Having lost his starting job to rising star Jeff Tuel, Lobbestael got thrust back into action early this season and had a remarkable, and unexpected, run of success.
Now, through a myriad of stars aligning at the right time, he'll get another chance -- again -- to make a lasting impression.
Having already endured a ridiculously unpleasant experience in the 2009 Apple Cup, Lobbestael will close out his collegiate career -- and quite possibly play the final football game of his life -- as the Cougars' starter Saturday afternoon at CenturyLink Field, the NFL stadium in downtown Seattle.
"I'm just glad I was here for the team, and I'm excited to get an opportunity to start," he said. "I'm glad I get the chance to play in the Apple Cup; that's obviously exciting. I'm just excited for the opportunity."
Not that Lobbestael would have wanted it this way.
It took injuries to two teammates for Lobbestael to get his starting job back. Tuel suffered a recurrence of his collarbone injury when the Cougars played last month at CenturyLink and then red-shirt freshman phenom Connor Halliday's liver was lacerated in Saturday's loss to Utah.
But the chance to start his final game, against the Cougars' biggest rival, is one that Lobbestael hopes will be among his football highlights.
After leading Oak Harbor High School to a 2006 state championship, Lobbestael has had a roller-coaster career at WSU. He earned a shot at the starting role in 2008, but a knee injury derailed that season. He got a second chance midway through the 2009 season and started three games. His most forgettable appearance came in the Apple Cup, when he came off the bench to complete just nine of 22 passes while getting sacked four times in the Cougars' 30-0 loss.
"I just remember it was a rough game," Lobbestael said of his last Apple Cup appearance. "Offensively, we couldn't really do anything. Those guys shut us down, so it was a rough game."
Having spent most of 2010 backing up Tuel, Lobbestael became WSU's starter again when illness, and then a broken clavicle, sidelined his teammate. Lobbestael responded with his collegiate career's most impressive stretch, during which he spent more than a month among the national leaders in passing efficiency.
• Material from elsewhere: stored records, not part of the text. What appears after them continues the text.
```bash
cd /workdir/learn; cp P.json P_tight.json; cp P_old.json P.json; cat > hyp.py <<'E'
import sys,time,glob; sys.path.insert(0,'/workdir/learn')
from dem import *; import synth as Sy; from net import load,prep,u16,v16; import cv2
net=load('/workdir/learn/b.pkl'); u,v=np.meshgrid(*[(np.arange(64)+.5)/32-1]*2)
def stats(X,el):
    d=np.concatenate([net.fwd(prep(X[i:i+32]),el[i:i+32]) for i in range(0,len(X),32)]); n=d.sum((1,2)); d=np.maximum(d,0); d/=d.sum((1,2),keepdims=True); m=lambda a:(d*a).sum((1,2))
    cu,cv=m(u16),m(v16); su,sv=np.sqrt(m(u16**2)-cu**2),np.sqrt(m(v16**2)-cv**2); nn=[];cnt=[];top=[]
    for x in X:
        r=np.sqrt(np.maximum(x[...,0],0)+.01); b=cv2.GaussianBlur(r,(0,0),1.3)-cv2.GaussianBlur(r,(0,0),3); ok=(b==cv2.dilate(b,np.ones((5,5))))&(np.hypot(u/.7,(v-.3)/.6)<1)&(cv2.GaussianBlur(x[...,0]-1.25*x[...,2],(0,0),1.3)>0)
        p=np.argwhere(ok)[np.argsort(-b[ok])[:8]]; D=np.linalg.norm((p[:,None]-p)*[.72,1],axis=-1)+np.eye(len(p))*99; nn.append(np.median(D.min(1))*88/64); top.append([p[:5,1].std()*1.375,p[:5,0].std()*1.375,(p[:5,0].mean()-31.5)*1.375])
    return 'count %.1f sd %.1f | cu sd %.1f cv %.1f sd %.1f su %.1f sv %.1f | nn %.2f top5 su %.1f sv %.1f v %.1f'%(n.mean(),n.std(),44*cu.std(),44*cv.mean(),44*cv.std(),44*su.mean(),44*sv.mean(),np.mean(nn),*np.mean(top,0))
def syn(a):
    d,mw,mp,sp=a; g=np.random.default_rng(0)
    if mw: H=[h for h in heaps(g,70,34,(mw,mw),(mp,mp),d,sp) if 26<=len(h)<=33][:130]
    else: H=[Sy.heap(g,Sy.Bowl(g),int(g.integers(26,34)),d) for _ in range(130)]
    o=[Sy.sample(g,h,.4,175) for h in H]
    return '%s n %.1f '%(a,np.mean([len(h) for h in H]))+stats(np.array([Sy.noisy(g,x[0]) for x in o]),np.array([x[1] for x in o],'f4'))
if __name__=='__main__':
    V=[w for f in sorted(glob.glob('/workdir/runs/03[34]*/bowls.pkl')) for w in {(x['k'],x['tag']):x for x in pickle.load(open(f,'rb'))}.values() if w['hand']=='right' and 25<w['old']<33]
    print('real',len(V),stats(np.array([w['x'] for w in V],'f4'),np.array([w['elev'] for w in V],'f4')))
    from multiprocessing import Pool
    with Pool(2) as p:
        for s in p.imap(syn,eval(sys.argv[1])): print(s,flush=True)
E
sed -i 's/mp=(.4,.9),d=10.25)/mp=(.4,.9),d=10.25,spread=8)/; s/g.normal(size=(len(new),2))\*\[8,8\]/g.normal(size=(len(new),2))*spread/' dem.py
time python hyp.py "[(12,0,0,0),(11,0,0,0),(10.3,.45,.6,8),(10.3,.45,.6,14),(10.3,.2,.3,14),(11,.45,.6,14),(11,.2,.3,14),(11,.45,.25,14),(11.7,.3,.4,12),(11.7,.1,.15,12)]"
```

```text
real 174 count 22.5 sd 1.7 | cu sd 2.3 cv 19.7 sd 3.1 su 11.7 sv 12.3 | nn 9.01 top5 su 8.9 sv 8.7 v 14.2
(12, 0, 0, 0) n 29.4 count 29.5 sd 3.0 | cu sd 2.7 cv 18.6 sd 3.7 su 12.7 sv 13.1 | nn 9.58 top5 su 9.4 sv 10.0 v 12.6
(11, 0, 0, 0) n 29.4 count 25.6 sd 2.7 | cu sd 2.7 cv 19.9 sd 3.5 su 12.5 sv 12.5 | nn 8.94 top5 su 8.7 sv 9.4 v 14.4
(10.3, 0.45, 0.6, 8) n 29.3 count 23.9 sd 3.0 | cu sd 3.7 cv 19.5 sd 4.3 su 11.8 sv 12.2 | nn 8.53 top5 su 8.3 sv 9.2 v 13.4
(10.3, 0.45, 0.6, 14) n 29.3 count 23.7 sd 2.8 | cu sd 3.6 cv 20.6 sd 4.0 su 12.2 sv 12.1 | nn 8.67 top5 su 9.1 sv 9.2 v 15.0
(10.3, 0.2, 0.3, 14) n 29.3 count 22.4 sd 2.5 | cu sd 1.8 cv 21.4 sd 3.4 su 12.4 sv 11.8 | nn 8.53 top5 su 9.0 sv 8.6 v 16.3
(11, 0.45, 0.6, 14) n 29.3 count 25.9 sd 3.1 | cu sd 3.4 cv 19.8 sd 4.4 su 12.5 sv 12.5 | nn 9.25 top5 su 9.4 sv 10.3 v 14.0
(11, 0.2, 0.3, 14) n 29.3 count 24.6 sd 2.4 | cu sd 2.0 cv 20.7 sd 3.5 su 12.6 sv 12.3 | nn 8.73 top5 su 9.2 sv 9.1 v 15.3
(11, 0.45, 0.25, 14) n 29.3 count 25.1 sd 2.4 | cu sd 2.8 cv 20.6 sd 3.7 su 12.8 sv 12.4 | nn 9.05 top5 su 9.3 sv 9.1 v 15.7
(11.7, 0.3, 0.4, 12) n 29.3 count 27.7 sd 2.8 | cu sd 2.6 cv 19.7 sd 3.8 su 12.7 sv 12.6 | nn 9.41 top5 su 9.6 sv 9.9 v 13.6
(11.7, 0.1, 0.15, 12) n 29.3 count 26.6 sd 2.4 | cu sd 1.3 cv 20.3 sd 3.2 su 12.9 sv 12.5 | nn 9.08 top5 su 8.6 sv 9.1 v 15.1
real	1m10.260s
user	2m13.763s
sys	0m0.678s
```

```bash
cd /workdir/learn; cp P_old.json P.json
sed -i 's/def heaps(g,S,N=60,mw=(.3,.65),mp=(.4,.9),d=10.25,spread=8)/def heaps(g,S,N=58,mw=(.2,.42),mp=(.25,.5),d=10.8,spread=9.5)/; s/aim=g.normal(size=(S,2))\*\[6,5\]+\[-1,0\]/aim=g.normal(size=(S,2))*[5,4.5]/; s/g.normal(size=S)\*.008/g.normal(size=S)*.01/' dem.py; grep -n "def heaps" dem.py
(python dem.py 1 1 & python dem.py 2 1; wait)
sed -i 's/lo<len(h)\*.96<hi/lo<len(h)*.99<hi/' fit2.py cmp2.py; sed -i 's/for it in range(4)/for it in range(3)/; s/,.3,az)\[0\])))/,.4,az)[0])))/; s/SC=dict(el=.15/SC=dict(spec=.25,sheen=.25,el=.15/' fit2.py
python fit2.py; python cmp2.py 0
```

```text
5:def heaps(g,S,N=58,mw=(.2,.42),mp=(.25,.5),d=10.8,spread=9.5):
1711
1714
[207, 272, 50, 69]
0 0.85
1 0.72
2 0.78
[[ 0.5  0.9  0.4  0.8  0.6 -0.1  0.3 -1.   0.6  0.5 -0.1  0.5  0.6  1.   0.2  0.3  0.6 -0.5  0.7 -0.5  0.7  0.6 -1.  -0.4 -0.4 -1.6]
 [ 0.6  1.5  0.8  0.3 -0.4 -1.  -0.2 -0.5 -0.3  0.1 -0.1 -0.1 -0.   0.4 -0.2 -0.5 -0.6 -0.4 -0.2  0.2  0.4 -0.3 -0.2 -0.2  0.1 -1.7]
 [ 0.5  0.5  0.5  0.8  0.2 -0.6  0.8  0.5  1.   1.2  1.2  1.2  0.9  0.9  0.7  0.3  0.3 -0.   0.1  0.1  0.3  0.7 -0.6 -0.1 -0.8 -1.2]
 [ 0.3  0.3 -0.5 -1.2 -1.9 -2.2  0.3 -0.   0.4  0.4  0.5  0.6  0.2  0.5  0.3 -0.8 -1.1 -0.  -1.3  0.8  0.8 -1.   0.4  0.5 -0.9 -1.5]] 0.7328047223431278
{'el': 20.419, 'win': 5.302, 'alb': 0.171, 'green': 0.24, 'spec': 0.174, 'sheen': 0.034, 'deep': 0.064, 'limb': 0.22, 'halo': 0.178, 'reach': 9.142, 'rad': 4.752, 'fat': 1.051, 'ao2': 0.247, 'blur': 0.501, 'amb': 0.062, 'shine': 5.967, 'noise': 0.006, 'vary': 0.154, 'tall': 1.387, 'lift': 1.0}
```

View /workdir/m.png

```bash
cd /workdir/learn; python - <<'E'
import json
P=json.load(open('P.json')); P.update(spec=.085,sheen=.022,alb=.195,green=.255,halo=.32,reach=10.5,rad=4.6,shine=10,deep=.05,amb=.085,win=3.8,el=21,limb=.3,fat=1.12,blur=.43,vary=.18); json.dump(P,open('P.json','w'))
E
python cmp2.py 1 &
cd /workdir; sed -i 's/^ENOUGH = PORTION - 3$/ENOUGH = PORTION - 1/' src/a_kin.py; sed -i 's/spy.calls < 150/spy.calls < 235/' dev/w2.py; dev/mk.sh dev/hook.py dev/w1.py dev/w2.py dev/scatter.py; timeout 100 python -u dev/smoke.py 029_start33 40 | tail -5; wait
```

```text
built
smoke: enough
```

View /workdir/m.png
Tuel regained his job, but another collarbone injury put Lobbestael behind center for a brief stint before Halliday threw for a freshman-record 494 yards two weeks ago against Arizona State. Halliday played the entire Utah game on Saturday but found out afterward that he had lacerated his liver, putting Lobbestael back behind center.
WSU coach Paul Wulff believes Lobbestael is ready for the moment.
"He's a veteran guy who's played a lot of football," Wulff said. "We need him to go in there and execute our offense. I expect Marshall to play a good football game."
Lobbestael certainly feels more prepared than he was before the 2009 Apple Cup disaster.
"I just feel older, more mature and more prepared for this week than I was a couple years ago," he said.
With dim pro prospects, and the Cougars already having been eliminated from bowl contention, Lobbestael might very well be playing the final football game of his career on Saturday. If it's a prospect that strikes at his emotions, Lobbestael isn't letting on.
"I'll just see what happens after the game," he said. "I'll see what I'm feeling like after the game, and see how my body feels. I want to focus on the Apple Cup, and then all that other stuff I can worry about after Saturday."
Apple Cup notes
After a closed Wednesday practice, Washington coach Steve Sarkisian said he will start senior Nick Wood in place of injured left guard Colin Tanigawa in the Apple Cup. The rest of the starting lineup, Sarkisian said, will remain the same. Tanigawa has not yet had surgery on his torn anterior cruciate ligmament, but Sarkisian hopes to get the surgery done "sooner rather than later" because the 2012 opener might be in jeopardy for Tanigawa if there is much delay. Sarkisian said quarterback Keith Price (knee) has looked good this week after sitting out most of Saturday's loss at Oregon State. Looking ahead, Sarkisian said it is unrealistic to expect Price's knee to be 100 percent before a bowl game and that the team would have to re-evaluate it after the season to see if a minor medical procedure might be necessary in the offseason. Senior left tackle Senio Kelemete returned to practice Wednesday after missing the previous two days to attend to a personal matter.